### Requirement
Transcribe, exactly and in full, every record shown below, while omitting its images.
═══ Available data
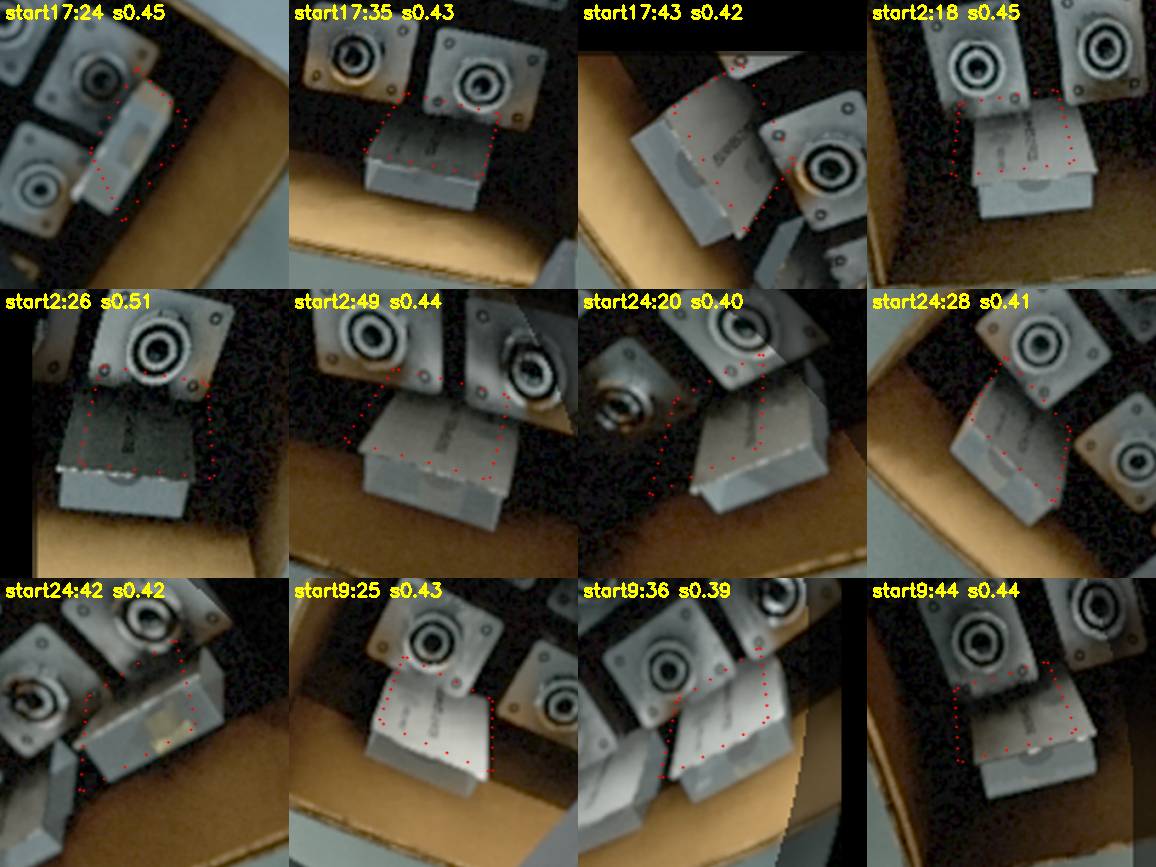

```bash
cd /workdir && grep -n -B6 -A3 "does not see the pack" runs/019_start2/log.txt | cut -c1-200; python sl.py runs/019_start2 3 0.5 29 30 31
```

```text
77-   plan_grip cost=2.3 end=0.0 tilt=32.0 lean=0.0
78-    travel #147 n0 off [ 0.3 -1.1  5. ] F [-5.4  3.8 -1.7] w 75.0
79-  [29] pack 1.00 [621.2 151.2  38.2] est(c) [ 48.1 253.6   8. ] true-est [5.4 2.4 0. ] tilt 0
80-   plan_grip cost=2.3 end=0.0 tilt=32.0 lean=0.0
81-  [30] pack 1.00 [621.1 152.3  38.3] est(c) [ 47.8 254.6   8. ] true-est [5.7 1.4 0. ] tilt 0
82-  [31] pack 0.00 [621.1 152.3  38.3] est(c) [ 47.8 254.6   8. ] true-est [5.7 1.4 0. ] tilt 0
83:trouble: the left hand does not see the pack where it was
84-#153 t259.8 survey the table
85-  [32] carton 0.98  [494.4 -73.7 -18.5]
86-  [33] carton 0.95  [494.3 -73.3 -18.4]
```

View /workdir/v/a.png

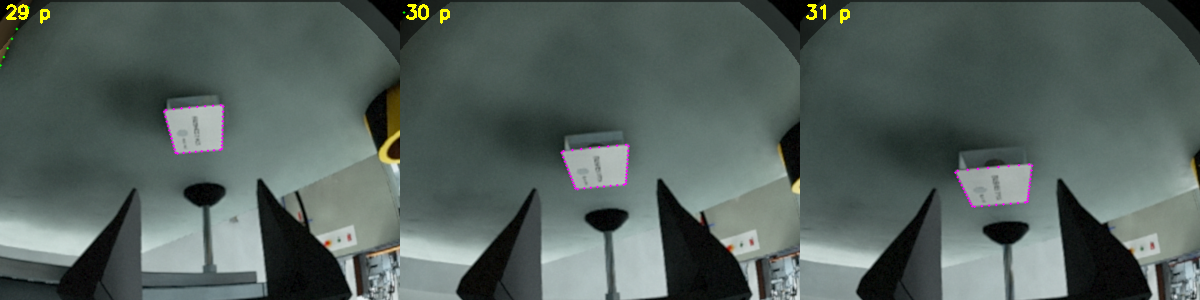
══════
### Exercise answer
```bash
cd /workdir && grep -n -B6 -A3 "does not see the pack" runs/019_start2/log.txt | cut -c1-200; python sl.py runs/019_start2 3 0.5 29 30 31
```

```text
77-   plan_grip cost=2.3 end=0.0 tilt=32.0 lean=0.0
78-    travel #147 n0 off [ 0.3 -1.1  5. ] F [-5.4  3.8 -1.7] w 75.0
79-  [29] pack 1.00 [621.2 151.2  38.2] est(c) [ 48.1 253.6   8. ] true-est [5.4 2.4 0. ] tilt 0
80-   plan_grip cost=2.3 end=0.0 tilt=32.0 lean=0.0
81-  [30] pack 1.00 [621.1 152.3  38.3] est(c) [ 47.8 254.6   8. ] true-est [5.7 1.4 0. ] tilt 0
82-  [31] pack 0.00 [621.1 152.3  38.3] est(c) [ 47.8 254.6   8. ] true-est [5.7 1.4 0. ] tilt 0
83:trouble: the left hand does not see the pack where it was
84-#153 t259.8 survey the table
85-  [32] carton 0.98  [494.4 -73.7 -18.5]
86-  [33] carton 0.95  [494.3 -73.3 -18.4]
```

View /workdir/v/a.png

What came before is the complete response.